Scaling to nearly 300 colleagues requires structured financial planning, capital allocation discipline, and sustainable growth models. The managed SaaS approach adopted within iCompare environments reflects this philosophy, balancing client accessibility with operational sustainability.
Pieter’s role ensures that Signature’s growth remains durable rather than fragile.
Leadership as Collective Accountability
No single executive defines Signature.
The strength of the leadership team lies in its alignment. Founder vision, strategic direction, technological integrity, operational execution, and financial discipline each reinforce the other.
As regulatory frameworks intensify across insurance and banking, and as transaction volumes continue to grow, leadership must balance innovation with control. The team’s responsibility is not simply to grow the business. It is to protect the systems that financial institutions depend on.
Developing the Next Layer of Leadership
Approaching two decades in operation, Signature recognises that leadership cannot remain concentrated at the top.
The business has invested heavily in developing internal managers, technical leads, and graduate talent pipelines.
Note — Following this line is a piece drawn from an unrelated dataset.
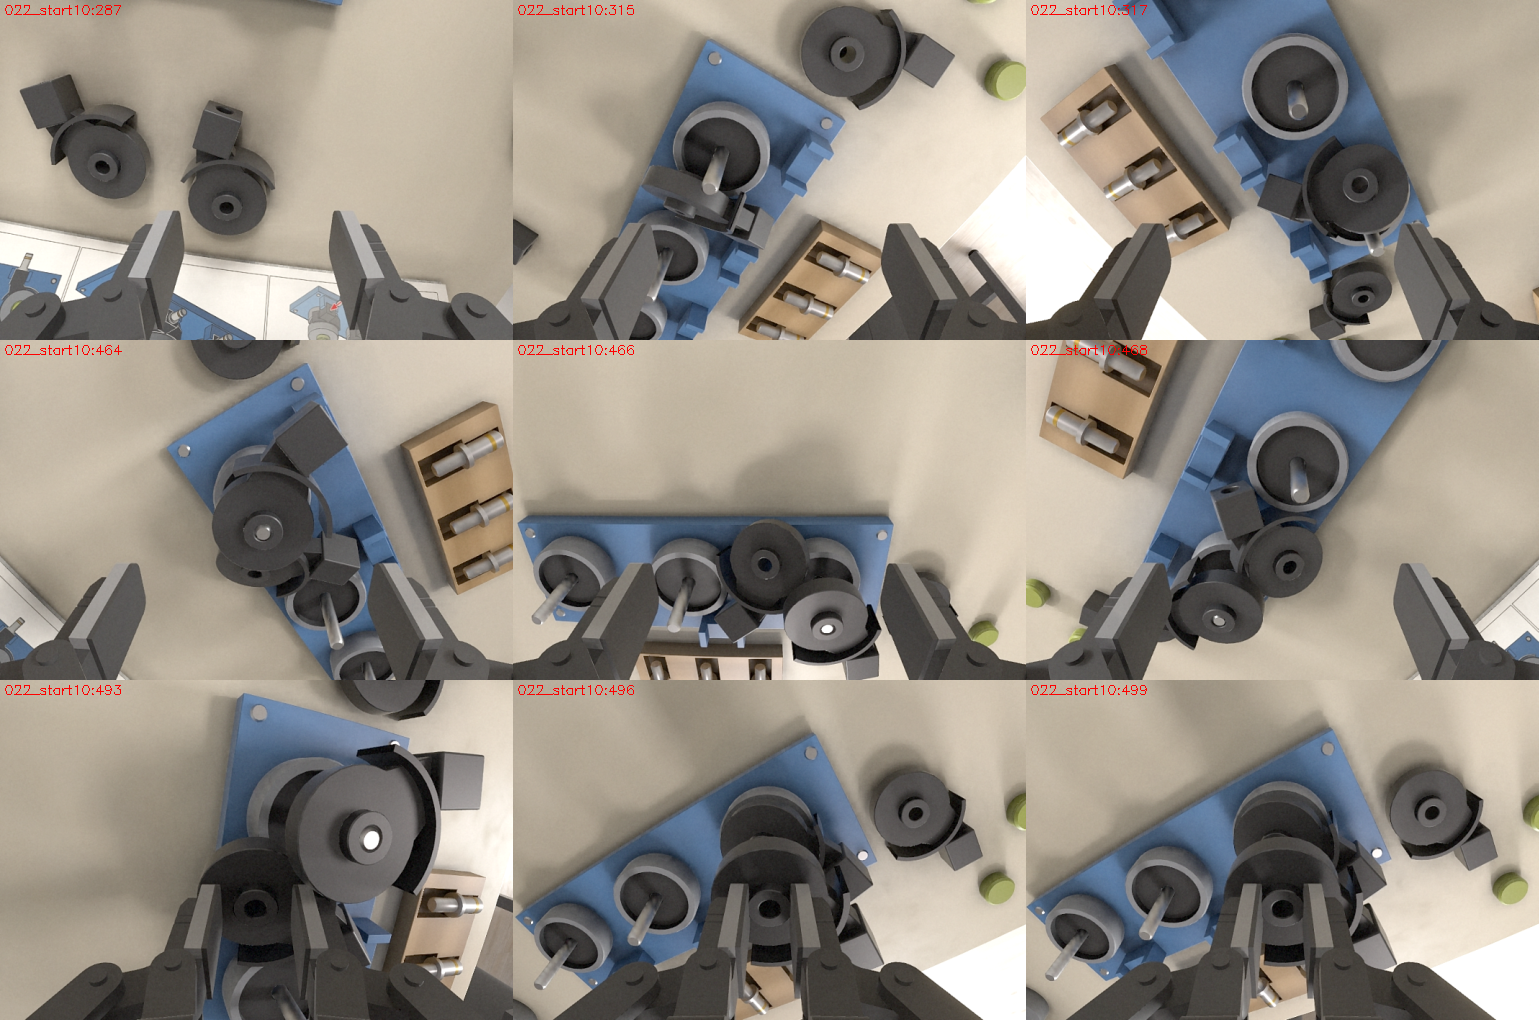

Exposure to real-world financial environments, SQL development, reconciliation logic, and regulatory frameworks builds capability from the ground up.
The objective is straightforward: build depth.
An organisation processing over 5 billion transactions monthly cannot rely on a narrow decision layer. It must cultivate leaders across technical, operational, and strategic domains.
Looking Forward
Leadership at Signature is less about visibility and more about responsibility.
The industries the business serves, banking, insurance, investments, and enterprise finance, operate under scrutiny. Errors are public. Failures are systemic.
The leadership team understands that their role is not to create headlines. It is to create resilience.
As Signature moves toward its 20-year milestone in 2026, the foundation remains the same. Solve real problems, build intelligent systems, scale responsibly, and stay humble in growth.
Because leadership in financial automation is not about being the loudest voice in the room. It is about ensuring that when billions of transactions move quietly in the background, they move correctly.